As of the time of writing, the BAL price is $0.1548, below the NAV price. Offering an exit at the NAV price provides those wishing to leave with a more dignified option than a fire sale on the secondary market.

If this channel is fully utilized, approximately 22.7 million BAL tokens will be burned, accounting for about 35% of the circulating supply and six times the current annual inflationary emission.

Nine years of runway—is that enough?

If both proposals are approved, the team’s financial model projects:

The DAO's annual revenue is approximately $1.22 million (assuming TVL rebounds after the V3 fee reduction), with annual operating expenses of $1.9 million, repurchase expenditures of approximately $3.6 million, and an additional $500,000 in veBAL compensation.

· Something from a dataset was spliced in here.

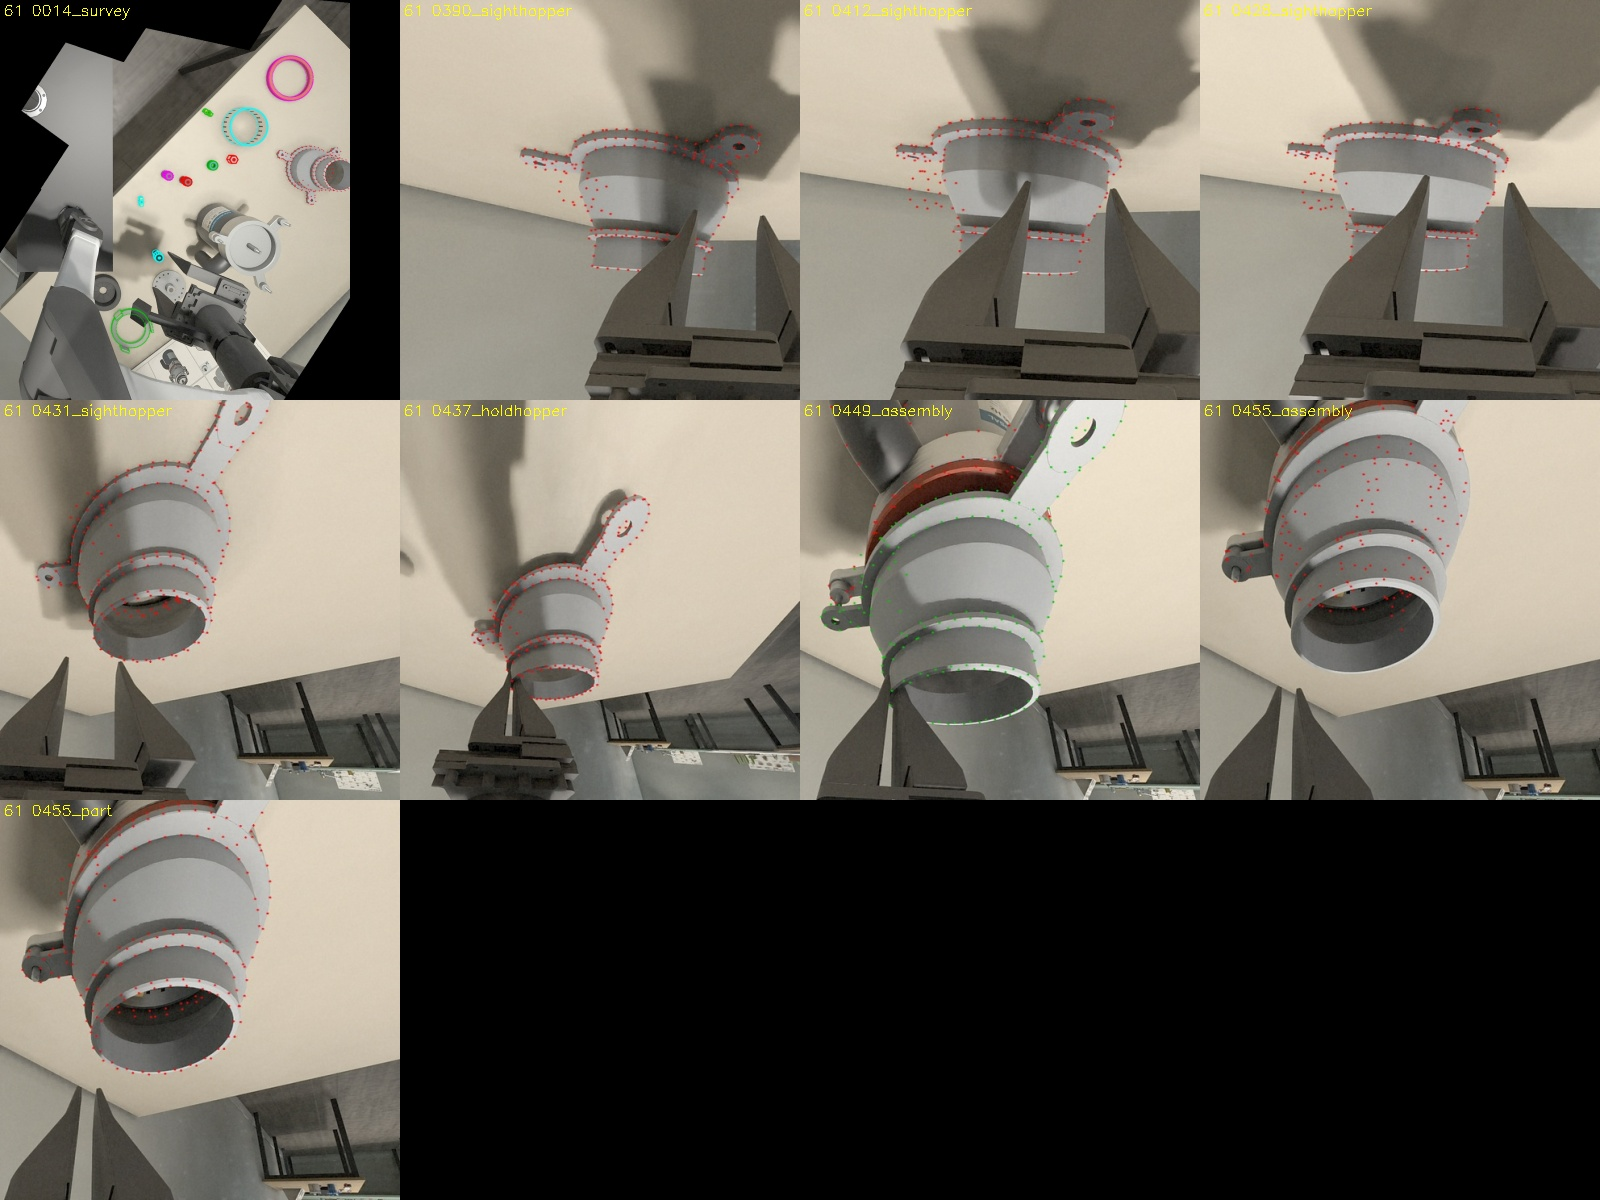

After completing the buyback and compensation, the treasury still has approximately $6.2 million remaining, reducing the annual funding gap from about $2.6 million to $700,000, bringing the theoretical lifespan to nearly 9 years.

For a DeFi protocol, nine years is enough to span an entire industry cycle.

However, this model is based on optimistic assumptions: that the reduced fee cut in the V3 protocol will indeed drive more organic TVL; that the smaller team can truly support daily operations, security maintenance, and other functions of the protocol; and that the core products (especially reCLAMM) can successfully re-attract the market after repairs.

If any component falls below expectations, the nine-year lifespan will be rapidly shortened. The team has also explicitly stated that if the DAO’s monthly revenue remains below $60,000 for three consecutive months, a revised proposal must be submitted to the community.

For Balancer, this is a near-desperate reform: abandoning its once-prized veBAL mechanism and the complex multi-party revenue-sharing structure, returning to a radically simplified origin—letting real transaction fees drive the protocol’s sustainability, rather than relying on newly minted tokens to sustain artificial growth.

Whether this bold reform will ultimately succeed must be left to the market and time—let us wait and observe its long-term outcomes.